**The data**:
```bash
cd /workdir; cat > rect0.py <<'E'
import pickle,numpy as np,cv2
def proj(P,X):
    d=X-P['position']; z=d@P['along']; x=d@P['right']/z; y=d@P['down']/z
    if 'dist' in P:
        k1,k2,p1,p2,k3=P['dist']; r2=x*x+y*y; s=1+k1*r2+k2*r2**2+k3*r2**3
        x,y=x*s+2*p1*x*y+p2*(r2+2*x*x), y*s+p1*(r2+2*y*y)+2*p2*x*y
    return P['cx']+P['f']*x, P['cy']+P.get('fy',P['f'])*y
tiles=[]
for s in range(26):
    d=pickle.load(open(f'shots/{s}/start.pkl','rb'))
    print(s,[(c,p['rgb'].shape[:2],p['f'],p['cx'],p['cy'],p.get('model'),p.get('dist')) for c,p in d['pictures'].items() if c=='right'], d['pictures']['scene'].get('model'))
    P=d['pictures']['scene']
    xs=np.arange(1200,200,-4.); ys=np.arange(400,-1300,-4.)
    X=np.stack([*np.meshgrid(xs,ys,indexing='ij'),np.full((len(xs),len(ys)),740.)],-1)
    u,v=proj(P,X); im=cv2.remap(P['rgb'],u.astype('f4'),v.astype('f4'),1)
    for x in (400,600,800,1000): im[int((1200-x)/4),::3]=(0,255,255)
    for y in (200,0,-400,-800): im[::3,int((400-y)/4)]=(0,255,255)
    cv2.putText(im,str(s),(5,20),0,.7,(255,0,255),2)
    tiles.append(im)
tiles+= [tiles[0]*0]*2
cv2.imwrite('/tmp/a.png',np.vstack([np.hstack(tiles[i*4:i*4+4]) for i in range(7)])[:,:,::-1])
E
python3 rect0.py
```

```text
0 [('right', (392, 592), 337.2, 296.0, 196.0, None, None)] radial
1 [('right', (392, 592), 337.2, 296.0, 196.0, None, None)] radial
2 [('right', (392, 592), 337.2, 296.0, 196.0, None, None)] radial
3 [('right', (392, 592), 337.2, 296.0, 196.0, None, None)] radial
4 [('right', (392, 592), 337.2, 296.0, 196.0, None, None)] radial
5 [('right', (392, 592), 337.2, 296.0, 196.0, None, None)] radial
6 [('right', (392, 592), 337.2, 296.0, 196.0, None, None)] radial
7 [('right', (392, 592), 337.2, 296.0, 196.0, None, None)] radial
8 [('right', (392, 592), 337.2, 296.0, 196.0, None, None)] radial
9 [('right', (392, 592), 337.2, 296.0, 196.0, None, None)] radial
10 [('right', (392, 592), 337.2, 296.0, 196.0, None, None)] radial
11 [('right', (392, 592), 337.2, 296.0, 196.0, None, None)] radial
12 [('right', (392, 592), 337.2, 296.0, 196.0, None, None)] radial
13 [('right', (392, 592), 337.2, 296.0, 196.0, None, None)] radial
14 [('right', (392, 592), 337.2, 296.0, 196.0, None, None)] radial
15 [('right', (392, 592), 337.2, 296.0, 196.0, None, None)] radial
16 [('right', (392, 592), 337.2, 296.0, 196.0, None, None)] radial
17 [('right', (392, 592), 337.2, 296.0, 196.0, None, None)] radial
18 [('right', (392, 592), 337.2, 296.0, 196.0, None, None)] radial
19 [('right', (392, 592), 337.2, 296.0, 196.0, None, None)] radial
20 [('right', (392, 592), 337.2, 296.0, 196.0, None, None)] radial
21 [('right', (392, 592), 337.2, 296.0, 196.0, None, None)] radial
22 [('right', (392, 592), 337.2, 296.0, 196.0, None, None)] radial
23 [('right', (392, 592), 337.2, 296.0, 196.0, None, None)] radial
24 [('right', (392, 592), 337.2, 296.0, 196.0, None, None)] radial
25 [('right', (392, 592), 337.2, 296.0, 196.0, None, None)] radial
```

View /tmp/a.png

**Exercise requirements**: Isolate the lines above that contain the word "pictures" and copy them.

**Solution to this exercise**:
    print(s,[(c,p['rgb'].shape[:2],p['f'],p['cx'],p['cy'],p.get('model'),p.get('dist')) for c,p in d['pictures'].items() if c=='right'], d['pictures']['scene'].get('model'))
    P=d['pictures']['scene']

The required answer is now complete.